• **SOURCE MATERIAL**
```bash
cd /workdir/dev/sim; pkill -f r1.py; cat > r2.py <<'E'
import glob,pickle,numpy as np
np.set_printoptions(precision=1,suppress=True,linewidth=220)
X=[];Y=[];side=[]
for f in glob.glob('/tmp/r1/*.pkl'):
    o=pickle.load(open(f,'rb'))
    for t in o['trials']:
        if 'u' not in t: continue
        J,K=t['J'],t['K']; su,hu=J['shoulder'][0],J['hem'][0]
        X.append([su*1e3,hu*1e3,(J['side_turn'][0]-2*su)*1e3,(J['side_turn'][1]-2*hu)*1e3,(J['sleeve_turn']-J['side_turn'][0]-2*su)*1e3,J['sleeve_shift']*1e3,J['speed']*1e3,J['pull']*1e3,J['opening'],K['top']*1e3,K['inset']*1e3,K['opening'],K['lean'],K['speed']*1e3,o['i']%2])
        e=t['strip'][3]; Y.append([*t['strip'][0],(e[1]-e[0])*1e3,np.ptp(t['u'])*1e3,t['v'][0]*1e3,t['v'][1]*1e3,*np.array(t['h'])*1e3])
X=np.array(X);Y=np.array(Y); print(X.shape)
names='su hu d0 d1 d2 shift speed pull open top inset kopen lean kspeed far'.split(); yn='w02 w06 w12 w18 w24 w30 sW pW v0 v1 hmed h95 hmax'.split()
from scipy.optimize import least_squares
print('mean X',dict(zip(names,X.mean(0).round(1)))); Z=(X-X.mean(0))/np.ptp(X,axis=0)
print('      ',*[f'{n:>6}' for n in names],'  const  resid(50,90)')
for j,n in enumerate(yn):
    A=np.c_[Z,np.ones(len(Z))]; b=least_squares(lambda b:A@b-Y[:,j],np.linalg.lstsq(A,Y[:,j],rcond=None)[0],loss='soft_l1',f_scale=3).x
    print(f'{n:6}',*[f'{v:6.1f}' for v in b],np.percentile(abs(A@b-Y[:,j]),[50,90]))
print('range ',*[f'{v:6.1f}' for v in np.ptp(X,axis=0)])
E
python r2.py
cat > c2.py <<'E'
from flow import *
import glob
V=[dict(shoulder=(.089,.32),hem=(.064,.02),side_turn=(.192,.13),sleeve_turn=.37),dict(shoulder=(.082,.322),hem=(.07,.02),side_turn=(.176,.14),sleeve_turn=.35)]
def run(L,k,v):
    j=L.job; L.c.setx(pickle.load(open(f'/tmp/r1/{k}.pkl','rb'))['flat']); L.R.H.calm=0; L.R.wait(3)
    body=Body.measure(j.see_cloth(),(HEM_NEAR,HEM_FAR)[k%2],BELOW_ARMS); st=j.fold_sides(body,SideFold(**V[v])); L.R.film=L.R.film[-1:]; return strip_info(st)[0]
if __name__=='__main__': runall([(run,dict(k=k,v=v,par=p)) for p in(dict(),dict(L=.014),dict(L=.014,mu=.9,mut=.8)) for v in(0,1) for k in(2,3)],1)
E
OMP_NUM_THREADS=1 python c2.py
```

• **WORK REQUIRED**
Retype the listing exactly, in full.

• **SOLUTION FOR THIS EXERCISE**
```bash
cd /workdir/dev/sim; pkill -f r1.py; cat > r2.py <<'E'
import glob,pickle,numpy as np
np.set_printoptions(precision=1,suppress=True,linewidth=220)
X=[];Y=[];side=[]
for f in glob.glob('/tmp/r1/*.pkl'):
    o=pickle.load(open(f,'rb'))
    for t in o['trials']:
        if 'u' not in t: continue
        J,K=t['J'],t['K']; su,hu=J['shoulder'][0],J['hem'][0]
        X.append([su*1e3,hu*1e3,(J['side_turn'][0]-2*su)*1e3,(J['side_turn'][1]-2*hu)*1e3,(J['sleeve_turn']-J['side_turn'][0]-2*su)*1e3,J['sleeve_shift']*1e3,J['speed']*1e3,J['pull']*1e3,J['opening'],K['top']*1e3,K['inset']*1e3,K['opening'],K['lean'],K['speed']*1e3,o['i']%2])
        e=t['strip'][3]; Y.append([*t['strip'][0],(e[1]-e[0])*1e3,np.ptp(t['u'])*1e3,t['v'][0]*1e3,t['v'][1]*1e3,*np.array(t['h'])*1e3])
X=np.array(X);Y=np.array(Y); print(X.shape)
names='su hu d0 d1 d2 shift speed pull open top inset kopen lean kspeed far'.split(); yn='w02 w06 w12 w18 w24 w30 sW pW v0 v1 hmed h95 hmax'.split()
from scipy.optimize import least_squares
print('mean X',dict(zip(names,X.mean(0).round(1)))); Z=(X-X.mean(0))/np.ptp(X,axis=0)
print('      ',*[f'{n:>6}' for n in names],'  const  resid(50,90)')
for j,n in enumerate(yn):
    A=np.c_[Z,np.ones(len(Z))]; b=least_squares(lambda b:A@b-Y[:,j],np.linalg.lstsq(A,Y[:,j],rcond=None)[0],loss='soft_l1',f_scale=3).x
    print(f'{n:6}',*[f'{v:6.1f}' for v in b],np.percentile(abs(A@b-Y[:,j]),[50,90]))
print('range ',*[f'{v:6.1f}' for v in np.ptp(X,axis=0)])
E
python r2.py
cat > c2.py <<'E'
from flow import *
import glob
V=[dict(shoulder=(.089,.32),hem=(.064,.02),side_turn=(.192,.13),sleeve_turn=.37),dict(shoulder=(.082,.322),hem=(.07,.02),side_turn=(.176,.14),sleeve_turn=.35)]
def run(L,k,v):
    j=L.job; L.c.setx(pickle.load(open(f'/tmp/r1/{k}.pkl','rb'))['flat']); L.R.H.calm=0; L.R.wait(3)
    body=Body.measure(j.see_cloth(),(HEM_NEAR,HEM_FAR)[k%2],BELOW_ARMS); st=j.fold_sides(body,SideFold(**V[v])); L.R.film=L.R.film[-1:]; return strip_info(st)[0]
if __name__=='__main__': runall([(run,dict(k=k,v=v,par=p)) for p in(dict(),dict(L=.014),dict(L=.014,mu=.9,mut=.8)) for v in(0,1) for k in(2,3)],1)
E
OMP_NUM_THREADS=1 python c2.py
```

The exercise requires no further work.